Roaming
O trees of life, O when are you wintering? We are not unified. We have no instincts like those of migratory birds. Useless, and late, we force ourselves, suddenly, onto the wind, and fall down to an indifferent lake. We realize flowering and fading together. And somewhere lions still roam. Never knowing, as long as they have their splendor, of any weakness.
--Rainier Maria Rilke, “Duino Elegies”
Last night I found one of my journals from a few years ago & in it
I’d drawn fantastical creatures such as a lion with flamingo legs &
trident ears & I’d written about a woman on safari who’d been
mauled by a tiger & about how my father hadn’t forgiven me for
leaving Kentucky because he thought that place was magical &
he’d lived there his whole life & he loved the horses lolling in
lime-green fields not far from ancient coal pockets & he wondered
why would anyone ever leave it. When I moved to the foothills of
the Rockies I knew I was home, with the clean dry clear air &
violet clouds spooling around the mountains with melted-metal
lakes, but then with Covid, with everyone holed up, all the wild
animals, the bears & elk & mountain lions, came down from the
peaks like foul fairies to prey on us humans. Years ago when I
lived in Manhattan I went to a gathering & a poet read from her
work & she rhapsodized about the wild animals in the Rockies &
she imagined all of them leaving the mountains to magic the humans
into stone, immediately, irreversibly, beastily. Then I read Rilke &
he moved the lions into my head & I pondered our decay & that of
the wildest of beasts, our decline as tawdrily random & destructive
as attack, neglect, disease & how even sheltering trees break &
stones erode & I wondered about melancholy Rilke and how he
blossomed and withered and measured the distance from his heart
to his body & I knew my daily flourishings and perishings flew
past me & I could never go back back back & gnaw through the lines
of time to return to my salad days & anyway the point, at least
to me, is that there’s an indifference in nature that is heartbreaking.

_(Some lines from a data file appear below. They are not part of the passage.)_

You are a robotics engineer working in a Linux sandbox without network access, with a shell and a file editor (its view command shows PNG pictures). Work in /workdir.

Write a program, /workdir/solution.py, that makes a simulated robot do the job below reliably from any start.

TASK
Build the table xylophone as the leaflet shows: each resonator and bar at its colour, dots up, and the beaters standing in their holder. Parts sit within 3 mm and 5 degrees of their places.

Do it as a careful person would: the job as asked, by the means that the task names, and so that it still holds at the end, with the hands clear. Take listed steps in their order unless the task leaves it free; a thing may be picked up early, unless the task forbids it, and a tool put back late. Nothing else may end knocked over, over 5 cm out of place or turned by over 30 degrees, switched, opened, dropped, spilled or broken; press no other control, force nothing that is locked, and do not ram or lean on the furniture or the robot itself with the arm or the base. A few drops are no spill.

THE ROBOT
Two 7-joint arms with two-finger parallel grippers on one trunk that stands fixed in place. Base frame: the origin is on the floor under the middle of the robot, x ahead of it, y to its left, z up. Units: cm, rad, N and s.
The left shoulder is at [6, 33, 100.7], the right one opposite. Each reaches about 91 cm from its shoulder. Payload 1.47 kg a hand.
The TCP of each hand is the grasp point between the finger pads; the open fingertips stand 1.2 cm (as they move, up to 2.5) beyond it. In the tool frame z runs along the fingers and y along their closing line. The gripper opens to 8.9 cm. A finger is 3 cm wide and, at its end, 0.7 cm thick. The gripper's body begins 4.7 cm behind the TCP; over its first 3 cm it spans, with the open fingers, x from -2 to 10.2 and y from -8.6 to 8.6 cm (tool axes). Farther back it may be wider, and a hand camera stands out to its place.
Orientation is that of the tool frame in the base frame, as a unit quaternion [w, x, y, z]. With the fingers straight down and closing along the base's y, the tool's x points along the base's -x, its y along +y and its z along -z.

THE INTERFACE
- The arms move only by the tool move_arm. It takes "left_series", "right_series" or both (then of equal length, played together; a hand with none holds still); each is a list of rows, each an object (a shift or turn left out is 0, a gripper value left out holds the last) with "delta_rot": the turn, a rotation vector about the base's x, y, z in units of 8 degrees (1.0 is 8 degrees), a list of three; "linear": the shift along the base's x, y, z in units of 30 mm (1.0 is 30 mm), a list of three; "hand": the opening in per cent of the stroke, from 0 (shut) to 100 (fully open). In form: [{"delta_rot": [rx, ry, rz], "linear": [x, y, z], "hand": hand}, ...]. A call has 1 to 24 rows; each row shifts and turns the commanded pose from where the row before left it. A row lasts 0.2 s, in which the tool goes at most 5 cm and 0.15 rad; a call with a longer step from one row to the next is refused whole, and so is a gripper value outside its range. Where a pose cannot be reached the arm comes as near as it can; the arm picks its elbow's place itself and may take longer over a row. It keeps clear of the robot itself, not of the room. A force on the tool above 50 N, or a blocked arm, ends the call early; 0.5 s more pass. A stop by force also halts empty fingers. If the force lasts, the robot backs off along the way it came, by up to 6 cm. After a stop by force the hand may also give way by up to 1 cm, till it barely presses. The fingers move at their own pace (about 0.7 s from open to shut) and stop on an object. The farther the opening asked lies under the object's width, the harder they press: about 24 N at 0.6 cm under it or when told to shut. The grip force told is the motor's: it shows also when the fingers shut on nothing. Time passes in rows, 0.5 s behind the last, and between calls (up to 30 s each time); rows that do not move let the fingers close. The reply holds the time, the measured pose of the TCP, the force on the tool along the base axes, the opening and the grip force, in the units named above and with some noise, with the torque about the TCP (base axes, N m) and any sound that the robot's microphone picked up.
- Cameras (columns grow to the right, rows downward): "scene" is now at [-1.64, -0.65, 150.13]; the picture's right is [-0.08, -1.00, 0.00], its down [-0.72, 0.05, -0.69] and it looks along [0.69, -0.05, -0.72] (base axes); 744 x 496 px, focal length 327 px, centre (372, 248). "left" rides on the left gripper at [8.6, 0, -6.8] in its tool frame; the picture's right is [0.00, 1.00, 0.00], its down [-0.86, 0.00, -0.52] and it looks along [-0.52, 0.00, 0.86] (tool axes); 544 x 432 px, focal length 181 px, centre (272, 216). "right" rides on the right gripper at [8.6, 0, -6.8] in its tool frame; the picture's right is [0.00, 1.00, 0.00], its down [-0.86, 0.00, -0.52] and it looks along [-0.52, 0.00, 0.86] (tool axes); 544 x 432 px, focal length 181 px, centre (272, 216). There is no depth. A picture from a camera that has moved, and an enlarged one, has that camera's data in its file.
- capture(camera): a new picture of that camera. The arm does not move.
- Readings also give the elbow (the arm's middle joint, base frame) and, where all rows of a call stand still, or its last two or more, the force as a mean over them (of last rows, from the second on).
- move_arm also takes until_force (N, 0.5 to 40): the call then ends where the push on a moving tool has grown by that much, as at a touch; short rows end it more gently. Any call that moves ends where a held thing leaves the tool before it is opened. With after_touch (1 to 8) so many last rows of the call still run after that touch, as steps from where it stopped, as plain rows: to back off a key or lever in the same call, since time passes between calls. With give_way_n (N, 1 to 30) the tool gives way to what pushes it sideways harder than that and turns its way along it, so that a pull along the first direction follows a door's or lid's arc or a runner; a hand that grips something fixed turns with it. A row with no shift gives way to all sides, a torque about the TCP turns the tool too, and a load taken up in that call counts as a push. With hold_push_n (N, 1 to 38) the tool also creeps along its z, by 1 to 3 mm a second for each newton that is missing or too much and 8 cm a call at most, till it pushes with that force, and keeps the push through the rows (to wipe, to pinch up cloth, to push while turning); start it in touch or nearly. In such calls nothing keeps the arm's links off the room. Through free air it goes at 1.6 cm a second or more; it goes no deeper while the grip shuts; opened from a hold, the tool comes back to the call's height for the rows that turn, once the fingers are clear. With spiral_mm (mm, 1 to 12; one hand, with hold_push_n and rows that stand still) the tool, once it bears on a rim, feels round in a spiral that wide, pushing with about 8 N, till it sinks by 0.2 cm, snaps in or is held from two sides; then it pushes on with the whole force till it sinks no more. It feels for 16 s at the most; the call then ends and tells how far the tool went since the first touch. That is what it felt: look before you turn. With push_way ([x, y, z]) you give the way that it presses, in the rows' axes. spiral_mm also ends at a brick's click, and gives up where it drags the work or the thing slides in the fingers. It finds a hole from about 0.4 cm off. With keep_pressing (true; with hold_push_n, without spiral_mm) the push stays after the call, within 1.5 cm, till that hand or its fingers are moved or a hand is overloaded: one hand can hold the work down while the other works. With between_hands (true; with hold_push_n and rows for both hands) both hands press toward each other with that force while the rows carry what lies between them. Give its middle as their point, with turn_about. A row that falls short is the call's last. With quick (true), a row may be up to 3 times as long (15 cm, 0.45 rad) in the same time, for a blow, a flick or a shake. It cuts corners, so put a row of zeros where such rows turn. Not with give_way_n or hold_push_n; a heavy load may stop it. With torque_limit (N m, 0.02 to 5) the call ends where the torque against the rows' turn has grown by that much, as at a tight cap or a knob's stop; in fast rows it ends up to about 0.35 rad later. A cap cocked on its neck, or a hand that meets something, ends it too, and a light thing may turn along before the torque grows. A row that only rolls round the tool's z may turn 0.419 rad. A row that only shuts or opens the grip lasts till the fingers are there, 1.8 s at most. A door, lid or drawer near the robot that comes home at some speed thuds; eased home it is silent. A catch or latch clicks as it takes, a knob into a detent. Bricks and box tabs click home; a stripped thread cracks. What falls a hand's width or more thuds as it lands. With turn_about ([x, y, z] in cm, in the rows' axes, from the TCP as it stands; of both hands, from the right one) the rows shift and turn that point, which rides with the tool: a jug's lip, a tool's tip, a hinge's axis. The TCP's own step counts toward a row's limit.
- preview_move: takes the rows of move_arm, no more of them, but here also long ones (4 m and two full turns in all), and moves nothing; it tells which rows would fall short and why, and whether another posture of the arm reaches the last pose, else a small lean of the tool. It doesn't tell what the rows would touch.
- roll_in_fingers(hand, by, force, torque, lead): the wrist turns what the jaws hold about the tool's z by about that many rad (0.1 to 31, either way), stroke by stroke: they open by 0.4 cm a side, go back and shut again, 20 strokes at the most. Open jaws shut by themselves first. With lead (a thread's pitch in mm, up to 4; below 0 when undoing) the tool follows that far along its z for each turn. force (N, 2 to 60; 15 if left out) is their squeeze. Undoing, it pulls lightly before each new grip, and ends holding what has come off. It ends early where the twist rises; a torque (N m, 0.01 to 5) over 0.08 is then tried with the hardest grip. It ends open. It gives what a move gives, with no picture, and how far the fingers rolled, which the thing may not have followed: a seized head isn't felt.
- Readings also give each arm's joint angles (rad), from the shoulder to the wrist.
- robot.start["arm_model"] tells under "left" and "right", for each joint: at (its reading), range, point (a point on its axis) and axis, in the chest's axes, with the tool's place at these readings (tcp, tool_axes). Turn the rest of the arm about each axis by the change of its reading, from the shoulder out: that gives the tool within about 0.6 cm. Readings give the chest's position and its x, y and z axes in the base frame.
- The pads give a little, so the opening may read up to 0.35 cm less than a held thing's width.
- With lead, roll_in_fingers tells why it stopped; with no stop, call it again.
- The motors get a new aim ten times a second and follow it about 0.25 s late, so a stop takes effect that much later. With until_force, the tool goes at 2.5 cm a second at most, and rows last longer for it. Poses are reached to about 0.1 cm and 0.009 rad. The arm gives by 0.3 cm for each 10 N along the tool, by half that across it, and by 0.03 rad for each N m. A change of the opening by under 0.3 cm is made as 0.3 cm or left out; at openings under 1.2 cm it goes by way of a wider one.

As a teenager in Kentucky I once saw a rabid squirrel by a beech or
was it an oak or a maple but anyway most of the trees there gave me
such awful allergies I wanted to pull out my sinuses & clean out my
head with boiling water but that was nothing compared to what else
surrounded me, cancers, heart attacks, suicides, the South being
forever gothic, & a young woman in her twenties, a lovely thing,
got run over & killed by a cement truck & cement trucks have to
keep moving, I mean the barrel part not the wheels, & a few months
later the woman’s mother was found dead on her daughter’s grave.
Nowadays I tumble rocks in little barrels that work like the ones
in cement trucks & I found these rocks on a beach in Puget Sound,
the stones already smooth & therefore so much better for tumbling
than the schist of New York or the granite of the Rockies or the
limestone of Kentucky, which is filled with fossils of monsters like
centipedes the size of winter squash, & I cherish my magical
stone-control & as a child in Kentucky I lived in magic
because I didn’t yet know of my frailty & when my father died
last year I cried & cried & was not surprised at my suppression
breaking & someone at the wake told me that I’m in my prime &
sometimes I think my prime is behind me, but the writing in my
journal has not faded one bit & I half expect a lion to leap out of it.